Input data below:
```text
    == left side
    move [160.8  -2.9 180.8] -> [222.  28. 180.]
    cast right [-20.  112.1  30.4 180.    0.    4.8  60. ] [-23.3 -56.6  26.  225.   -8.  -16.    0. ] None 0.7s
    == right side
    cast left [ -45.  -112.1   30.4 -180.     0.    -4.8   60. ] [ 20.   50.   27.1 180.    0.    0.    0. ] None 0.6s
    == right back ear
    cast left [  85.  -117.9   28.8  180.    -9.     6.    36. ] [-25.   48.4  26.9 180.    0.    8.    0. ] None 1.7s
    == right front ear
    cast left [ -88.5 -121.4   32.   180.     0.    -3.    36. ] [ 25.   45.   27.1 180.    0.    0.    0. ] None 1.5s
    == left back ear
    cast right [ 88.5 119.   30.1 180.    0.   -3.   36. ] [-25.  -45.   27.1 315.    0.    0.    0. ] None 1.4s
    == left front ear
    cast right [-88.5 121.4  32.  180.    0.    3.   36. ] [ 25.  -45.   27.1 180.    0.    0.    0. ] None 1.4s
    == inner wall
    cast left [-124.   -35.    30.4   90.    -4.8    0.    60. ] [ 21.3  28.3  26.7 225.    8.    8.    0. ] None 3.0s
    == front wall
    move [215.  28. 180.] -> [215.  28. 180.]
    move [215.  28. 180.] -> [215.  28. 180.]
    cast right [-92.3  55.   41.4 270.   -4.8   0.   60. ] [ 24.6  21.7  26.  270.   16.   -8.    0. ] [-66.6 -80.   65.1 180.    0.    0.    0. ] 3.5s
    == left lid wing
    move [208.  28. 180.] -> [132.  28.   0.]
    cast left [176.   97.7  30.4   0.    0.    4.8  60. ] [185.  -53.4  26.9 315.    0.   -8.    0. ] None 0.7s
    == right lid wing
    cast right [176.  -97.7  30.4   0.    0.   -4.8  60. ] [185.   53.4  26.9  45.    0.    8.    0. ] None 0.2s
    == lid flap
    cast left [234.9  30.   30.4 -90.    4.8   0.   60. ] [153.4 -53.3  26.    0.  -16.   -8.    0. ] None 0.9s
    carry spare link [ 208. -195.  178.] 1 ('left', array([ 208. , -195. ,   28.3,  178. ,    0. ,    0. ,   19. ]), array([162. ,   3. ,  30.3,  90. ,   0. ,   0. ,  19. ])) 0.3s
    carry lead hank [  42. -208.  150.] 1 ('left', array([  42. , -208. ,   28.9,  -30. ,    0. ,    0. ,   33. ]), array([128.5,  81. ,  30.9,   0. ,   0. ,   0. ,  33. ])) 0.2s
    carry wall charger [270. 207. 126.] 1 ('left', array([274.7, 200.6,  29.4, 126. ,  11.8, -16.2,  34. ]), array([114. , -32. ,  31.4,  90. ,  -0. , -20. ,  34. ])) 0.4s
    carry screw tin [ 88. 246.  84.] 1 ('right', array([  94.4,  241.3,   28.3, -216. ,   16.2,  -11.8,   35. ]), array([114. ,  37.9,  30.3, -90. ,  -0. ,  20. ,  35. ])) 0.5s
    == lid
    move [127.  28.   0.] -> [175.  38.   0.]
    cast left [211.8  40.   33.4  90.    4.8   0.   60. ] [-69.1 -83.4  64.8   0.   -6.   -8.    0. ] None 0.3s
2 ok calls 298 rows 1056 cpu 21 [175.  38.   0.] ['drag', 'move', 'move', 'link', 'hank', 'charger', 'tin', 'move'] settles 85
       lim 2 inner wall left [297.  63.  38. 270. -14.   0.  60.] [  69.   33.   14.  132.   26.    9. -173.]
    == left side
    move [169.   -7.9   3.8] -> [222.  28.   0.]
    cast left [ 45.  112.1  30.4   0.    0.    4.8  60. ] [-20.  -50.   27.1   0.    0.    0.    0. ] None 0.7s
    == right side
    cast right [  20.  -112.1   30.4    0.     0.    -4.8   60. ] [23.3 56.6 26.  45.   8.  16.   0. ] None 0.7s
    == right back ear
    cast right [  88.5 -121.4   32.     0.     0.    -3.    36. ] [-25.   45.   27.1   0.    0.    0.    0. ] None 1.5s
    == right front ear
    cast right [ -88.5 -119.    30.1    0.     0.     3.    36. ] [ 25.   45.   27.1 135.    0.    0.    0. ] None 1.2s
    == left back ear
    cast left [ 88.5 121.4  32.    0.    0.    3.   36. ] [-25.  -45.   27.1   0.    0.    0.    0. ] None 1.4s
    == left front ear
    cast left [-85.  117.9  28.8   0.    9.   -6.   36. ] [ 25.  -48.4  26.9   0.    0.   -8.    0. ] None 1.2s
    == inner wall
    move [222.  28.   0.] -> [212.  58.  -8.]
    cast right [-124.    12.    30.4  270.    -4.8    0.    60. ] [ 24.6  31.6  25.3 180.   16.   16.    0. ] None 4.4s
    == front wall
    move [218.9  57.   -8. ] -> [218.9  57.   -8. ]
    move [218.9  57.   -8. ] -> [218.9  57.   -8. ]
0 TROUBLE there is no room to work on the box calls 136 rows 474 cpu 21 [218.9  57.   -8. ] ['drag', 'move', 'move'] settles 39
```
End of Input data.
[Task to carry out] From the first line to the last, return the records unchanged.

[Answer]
```text
    == left side
    move [160.8  -2.9 180.8] -> [222.  28. 180.]
    cast right [-20.  112.1  30.4 180.    0.    4.8  60. ] [-23.3 -56.6  26.  225.   -8.  -16.    0. ] None 0.7s
    == right side
    cast left [ -45.  -112.1   30.4 -180.     0.    -4.8   60. ] [ 20.   50.   27.1 180.    0.    0.    0. ] None 0.6s
    == right back ear
    cast left [  85.  -117.9   28.8  180.    -9.     6.    36. ] [-25.   48.4  26.9 180.    0.    8.    0. ] None 1.7s
    == right front ear
    cast left [ -88.5 -121.4   32.   180.     0.    -3.    36. ] [ 25.   45.   27.1 180.    0.    0.    0. ] None 1.5s
    == left back ear
    cast right [ 88.5 119.   30.1 180.    0.   -3.   36. ] [-25.  -45.   27.1 315.    0.    0.    0. ] None 1.4s
    == left front ear
    cast right [-88.5 121.4  32.  180.    0.    3.   36. ] [ 25.  -45.   27.1 180.    0.    0.    0. ] None 1.4s
    == inner wall
    cast left [-124.   -35.    30.4   90.    -4.8    0.    60. ] [ 21.3  28.3  26.7 225.    8.    8.    0. ] None 3.0s
    == front wall
    move [215.  28. 180.] -> [215.  28. 180.]
    move [215.  28. 180.] -> [215.  28. 180.]
    cast right [-92.3  55.   41.4 270.   -4.8   0.   60. ] [ 24.6  21.7  26.  270.   16.   -8.    0. ] [-66.6 -80.   65.1 180.    0.    0.    0. ] 3.5s
    == left lid wing
    move [208.  28. 180.] -> [132.  28.   0.]
    cast left [176.   97.7  30.4   0.    0.    4.8  60. ] [185.  -53.4  26.9 315.    0.   -8.    0. ] None 0.7s
    == right lid wing
    cast right [176.  -97.7  30.4   0.    0.   -4.8  60. ] [185.   53.4  26.9  45.    0.    8.    0. ] None 0.2s
    == lid flap
    cast left [234.9  30.   30.4 -90.    4.8   0.   60. ] [153.4 -53.3  26.    0.  -16.   -8.    0. ] None 0.9s
    carry spare link [ 208. -195.  178.] 1 ('left', array([ 208. , -195. ,   28.3,  178. ,    0. ,    0. ,   19. ]), array([162. ,   3. ,  30.3,  90. ,   0. ,   0. ,  19. ])) 0.3s
    carry lead hank [  42. -208.  150.] 1 ('left', array([  42. , -208. ,   28.9,  -30. ,    0. ,    0. ,   33. ]), array([128.5,  81. ,  30.9,   0. ,   0. ,   0. ,  33. ])) 0.2s
    carry wall charger [270. 207. 126.] 1 ('left', array([274.7, 200.6,  29.4, 126. ,  11.8, -16.2,  34. ]), array([114. , -32. ,  31.4,  90. ,  -0. , -20. ,  34. ])) 0.4s
    carry screw tin [ 88. 246.  84.] 1 ('right', array([  94.4,  241.3,   28.3, -216. ,   16.2,  -11.8,   35. ]), array([114. ,  37.9,  30.3, -90. ,  -0. ,  20. ,  35. ])) 0.5s
    == lid
    move [127.  28.   0.] -> [175.  38.   0.]
    cast left [211.8  40.   33.4  90.    4.8   0.   60. ] [-69.1 -83.4  64.8   0.   -6.   -8.    0. ] None 0.3s
2 ok calls 298 rows 1056 cpu 21 [175.  38.   0.] ['drag', 'move', 'move', 'link', 'hank', 'charger', 'tin', 'move'] settles 85
       lim 2 inner wall left [297.  63.  38. 270. -14.   0.  60.] [  69.   33.   14.  132.   26.    9. -173.]
    == left side
    move [169.   -7.9   3.8] -> [222.  28.   0.]
    cast left [ 45.  112.1  30.4   0.    0.    4.8  60. ] [-20.  -50.   27.1   0.    0.    0.    0. ] None 0.7s
    == right side
    cast right [  20.  -112.1   30.4    0.     0.    -4.8   60. ] [23.3 56.6 26.  45.   8.  16.   0. ] None 0.7s
    == right back ear
    cast right [  88.5 -121.4   32.     0.     0.    -3.    36. ] [-25.   45.   27.1   0.    0.    0.    0. ] None 1.5s
    == right front ear
    cast right [ -88.5 -119.    30.1    0.     0.     3.    36. ] [ 25.   45.   27.1 135.    0.    0.    0. ] None 1.2s
    == left back ear
    cast left [ 88.5 121.4  32.    0.    0.    3.   36. ] [-25.  -45.   27.1   0.    0.    0.    0. ] None 1.4s
    == left front ear
    cast left [-85.  117.9  28.8   0.    9.   -6.   36. ] [ 25.  -48.4  26.9   0.    0.   -8.    0. ] None 1.2s
    == inner wall
    move [222.  28.   0.] -> [212.  58.  -8.]
    cast right [-124.    12.    30.4  270.    -4.8    0.    60. ] [ 24.6  31.6  25.3 180.   16.   16.    0. ] None 4.4s
    == front wall
    move [218.9  57.   -8. ] -> [218.9  57.   -8. ]
    move [218.9  57.   -8. ] -> [218.9  57.   -8. ]
0 TROUBLE there is no room to work on the box calls 136 rows 474 cpu 21 [218.9  57.   -8. ] ['drag', 'move', 'move'] settles 39
```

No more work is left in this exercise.